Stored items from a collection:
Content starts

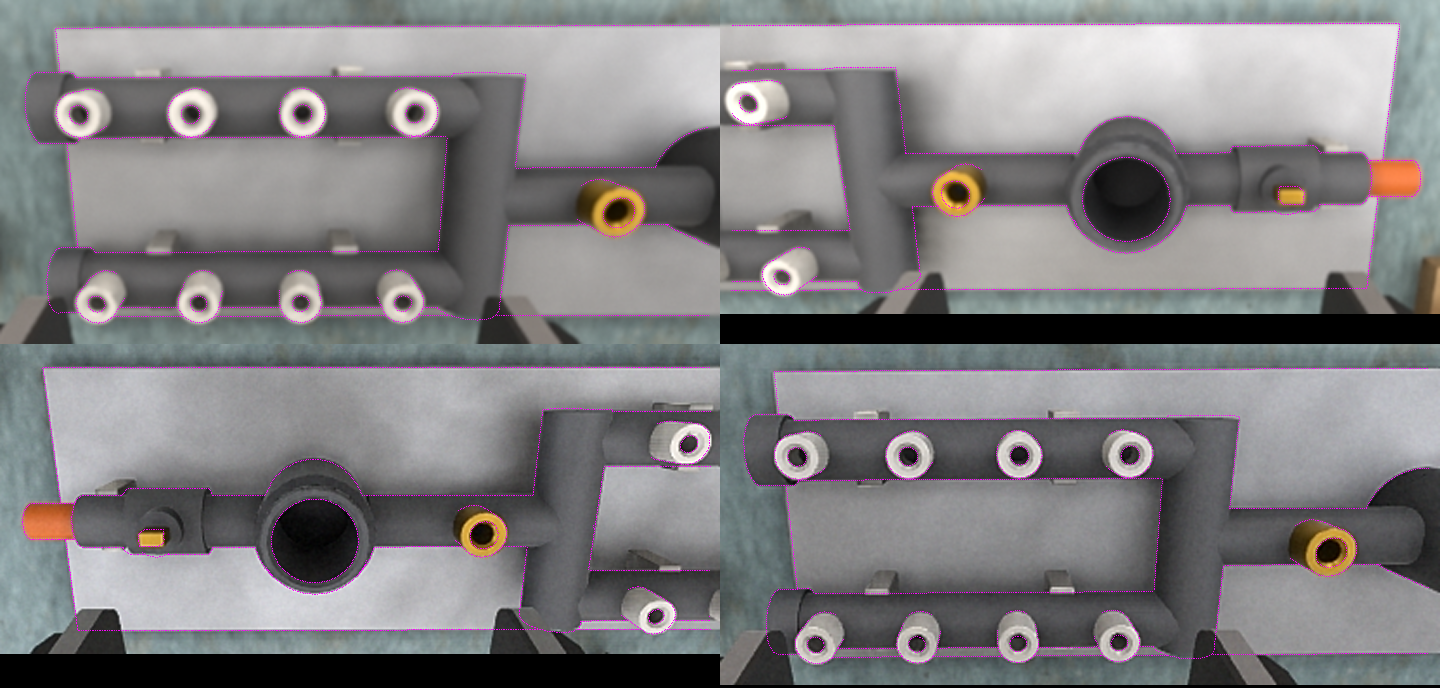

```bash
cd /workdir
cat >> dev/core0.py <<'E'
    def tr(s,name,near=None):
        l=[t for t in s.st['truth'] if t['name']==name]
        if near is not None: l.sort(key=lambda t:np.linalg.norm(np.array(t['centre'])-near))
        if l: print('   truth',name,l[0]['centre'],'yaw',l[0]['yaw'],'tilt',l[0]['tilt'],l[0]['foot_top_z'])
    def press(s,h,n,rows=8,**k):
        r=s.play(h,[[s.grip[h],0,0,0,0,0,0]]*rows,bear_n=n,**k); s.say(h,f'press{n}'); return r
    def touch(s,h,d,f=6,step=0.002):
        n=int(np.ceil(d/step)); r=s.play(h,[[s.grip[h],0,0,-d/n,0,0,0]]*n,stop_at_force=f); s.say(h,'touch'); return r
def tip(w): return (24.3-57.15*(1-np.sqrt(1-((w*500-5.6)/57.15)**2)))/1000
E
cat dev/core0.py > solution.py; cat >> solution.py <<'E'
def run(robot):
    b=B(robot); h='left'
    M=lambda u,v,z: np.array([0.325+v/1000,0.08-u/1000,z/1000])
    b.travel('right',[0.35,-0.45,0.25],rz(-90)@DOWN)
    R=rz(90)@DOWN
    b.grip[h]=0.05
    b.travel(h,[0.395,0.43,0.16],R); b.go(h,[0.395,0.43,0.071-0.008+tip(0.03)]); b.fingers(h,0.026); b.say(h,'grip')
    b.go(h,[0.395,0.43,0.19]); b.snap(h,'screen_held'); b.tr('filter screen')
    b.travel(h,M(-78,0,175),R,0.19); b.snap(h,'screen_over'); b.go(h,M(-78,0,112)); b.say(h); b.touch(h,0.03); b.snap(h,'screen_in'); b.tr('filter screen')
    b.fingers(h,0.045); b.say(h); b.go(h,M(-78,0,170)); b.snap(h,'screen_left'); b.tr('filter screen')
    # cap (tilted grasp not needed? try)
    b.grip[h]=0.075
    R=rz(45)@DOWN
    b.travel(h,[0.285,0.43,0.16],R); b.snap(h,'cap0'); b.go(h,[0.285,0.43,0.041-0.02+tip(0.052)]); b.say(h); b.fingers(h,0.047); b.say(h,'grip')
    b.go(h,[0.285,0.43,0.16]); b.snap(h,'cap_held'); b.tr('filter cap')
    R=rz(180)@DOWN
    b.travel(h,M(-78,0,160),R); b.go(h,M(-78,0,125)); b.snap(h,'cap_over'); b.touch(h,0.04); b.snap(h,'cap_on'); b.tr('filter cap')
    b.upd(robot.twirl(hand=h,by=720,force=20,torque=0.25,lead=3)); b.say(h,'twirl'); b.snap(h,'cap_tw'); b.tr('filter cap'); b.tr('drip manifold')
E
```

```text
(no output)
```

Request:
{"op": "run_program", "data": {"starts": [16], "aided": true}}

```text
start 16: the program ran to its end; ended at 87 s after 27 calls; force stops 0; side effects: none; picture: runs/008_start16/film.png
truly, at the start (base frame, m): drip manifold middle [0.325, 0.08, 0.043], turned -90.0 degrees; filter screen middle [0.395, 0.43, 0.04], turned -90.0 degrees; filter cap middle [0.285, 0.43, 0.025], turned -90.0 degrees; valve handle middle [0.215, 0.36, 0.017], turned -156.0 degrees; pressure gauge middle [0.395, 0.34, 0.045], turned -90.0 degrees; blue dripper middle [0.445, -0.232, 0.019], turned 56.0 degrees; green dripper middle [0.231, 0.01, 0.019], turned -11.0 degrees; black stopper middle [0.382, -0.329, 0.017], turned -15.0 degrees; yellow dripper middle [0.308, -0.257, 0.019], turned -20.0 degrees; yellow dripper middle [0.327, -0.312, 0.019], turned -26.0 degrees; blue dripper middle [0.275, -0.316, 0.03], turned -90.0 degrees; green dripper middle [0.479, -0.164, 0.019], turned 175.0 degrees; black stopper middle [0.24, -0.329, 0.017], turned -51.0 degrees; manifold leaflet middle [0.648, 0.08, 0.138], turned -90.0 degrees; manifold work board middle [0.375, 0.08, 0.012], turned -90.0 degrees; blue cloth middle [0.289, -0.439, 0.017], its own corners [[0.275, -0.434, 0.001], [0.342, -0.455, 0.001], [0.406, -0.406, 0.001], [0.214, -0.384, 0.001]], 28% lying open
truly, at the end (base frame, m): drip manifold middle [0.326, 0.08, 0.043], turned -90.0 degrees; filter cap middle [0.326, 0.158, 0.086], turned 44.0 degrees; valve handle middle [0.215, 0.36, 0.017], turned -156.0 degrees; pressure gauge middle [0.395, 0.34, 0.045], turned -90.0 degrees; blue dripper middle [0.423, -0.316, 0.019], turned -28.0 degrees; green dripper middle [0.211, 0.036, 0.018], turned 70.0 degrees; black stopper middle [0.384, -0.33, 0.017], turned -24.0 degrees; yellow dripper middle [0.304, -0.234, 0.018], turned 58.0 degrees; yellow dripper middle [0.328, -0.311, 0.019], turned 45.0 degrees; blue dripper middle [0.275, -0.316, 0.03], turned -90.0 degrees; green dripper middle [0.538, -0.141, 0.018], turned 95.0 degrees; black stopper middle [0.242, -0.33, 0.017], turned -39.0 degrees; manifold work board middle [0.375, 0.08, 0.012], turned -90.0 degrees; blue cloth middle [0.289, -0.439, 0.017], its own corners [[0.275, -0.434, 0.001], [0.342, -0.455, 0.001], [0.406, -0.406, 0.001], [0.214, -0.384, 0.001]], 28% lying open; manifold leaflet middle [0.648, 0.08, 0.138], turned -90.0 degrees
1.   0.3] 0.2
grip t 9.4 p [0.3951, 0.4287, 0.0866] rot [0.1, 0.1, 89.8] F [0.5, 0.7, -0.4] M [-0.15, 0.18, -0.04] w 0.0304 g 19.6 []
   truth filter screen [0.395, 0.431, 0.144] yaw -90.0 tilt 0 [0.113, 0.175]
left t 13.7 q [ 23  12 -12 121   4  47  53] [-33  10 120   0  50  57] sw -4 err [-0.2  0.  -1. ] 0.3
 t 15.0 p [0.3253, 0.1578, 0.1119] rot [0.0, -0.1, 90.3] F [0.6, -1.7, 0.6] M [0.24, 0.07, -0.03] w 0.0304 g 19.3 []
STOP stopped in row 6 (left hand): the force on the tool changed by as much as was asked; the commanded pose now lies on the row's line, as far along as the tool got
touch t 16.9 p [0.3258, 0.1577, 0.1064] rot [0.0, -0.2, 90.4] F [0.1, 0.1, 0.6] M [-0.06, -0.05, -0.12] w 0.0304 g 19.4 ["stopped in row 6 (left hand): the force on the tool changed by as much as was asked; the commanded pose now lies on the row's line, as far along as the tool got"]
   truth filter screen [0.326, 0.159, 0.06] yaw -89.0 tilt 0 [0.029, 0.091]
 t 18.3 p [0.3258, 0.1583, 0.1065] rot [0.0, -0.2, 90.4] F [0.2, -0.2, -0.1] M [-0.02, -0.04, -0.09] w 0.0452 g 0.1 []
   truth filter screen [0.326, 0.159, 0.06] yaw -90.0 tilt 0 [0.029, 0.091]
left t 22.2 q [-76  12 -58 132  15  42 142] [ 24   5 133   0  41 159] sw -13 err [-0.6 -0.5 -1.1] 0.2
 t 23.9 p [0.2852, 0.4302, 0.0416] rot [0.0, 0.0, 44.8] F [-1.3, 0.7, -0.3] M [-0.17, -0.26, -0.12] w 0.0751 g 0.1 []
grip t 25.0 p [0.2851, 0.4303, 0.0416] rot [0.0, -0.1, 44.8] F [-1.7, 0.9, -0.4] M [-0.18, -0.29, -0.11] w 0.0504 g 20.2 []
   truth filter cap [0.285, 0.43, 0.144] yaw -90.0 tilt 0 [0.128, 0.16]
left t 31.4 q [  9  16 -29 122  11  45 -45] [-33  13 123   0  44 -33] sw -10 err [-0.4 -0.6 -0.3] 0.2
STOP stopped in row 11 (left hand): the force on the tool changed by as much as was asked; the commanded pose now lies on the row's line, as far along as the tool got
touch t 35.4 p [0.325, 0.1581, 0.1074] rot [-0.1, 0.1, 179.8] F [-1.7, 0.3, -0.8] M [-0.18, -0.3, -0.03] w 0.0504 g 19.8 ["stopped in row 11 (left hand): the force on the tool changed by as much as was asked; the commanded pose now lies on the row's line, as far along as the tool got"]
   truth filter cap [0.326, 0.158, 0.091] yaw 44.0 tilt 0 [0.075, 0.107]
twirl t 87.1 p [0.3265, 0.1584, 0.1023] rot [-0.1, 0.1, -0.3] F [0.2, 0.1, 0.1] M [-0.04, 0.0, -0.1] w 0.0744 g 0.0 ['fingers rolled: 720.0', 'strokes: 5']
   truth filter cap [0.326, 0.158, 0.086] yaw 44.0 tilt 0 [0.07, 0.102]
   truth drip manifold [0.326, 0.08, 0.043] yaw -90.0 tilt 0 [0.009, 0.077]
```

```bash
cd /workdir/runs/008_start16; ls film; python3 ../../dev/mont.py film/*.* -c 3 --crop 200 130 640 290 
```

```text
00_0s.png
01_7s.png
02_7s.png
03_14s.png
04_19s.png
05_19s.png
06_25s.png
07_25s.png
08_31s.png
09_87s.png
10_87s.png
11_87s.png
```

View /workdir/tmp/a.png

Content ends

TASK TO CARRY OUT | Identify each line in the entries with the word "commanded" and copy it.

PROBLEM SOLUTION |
STOP stopped in row 6 (left hand): the force on the tool changed by as much as was asked; the commanded pose now lies on the row's line, as far along as the tool got
touch t 16.9 p [0.3258, 0.1577, 0.1064] rot [0.0, -0.2, 90.4] F [0.1, 0.1, 0.6] M [-0.06, -0.05, -0.12] w 0.0304 g 19.4 ["stopped in row 6 (left hand): the force on the tool changed by as much as was asked; the commanded pose now lies on the row's line, as far along as the tool got"]
STOP stopped in row 11 (left hand): the force on the tool changed by as much as was asked; the commanded pose now lies on the row's line, as far along as the tool got
touch t 35.4 p [0.325, 0.1581, 0.1074] rot [-0.1, 0.1, 179.8] F [-1.7, 0.3, -0.8] M [-0.18, -0.3, -0.03] w 0.0504 g 19.8 ["stopped in row 11 (left hand): the force on the tool changed by as much as was asked; the commanded pose now lies on the row's line, as far along as the tool got"]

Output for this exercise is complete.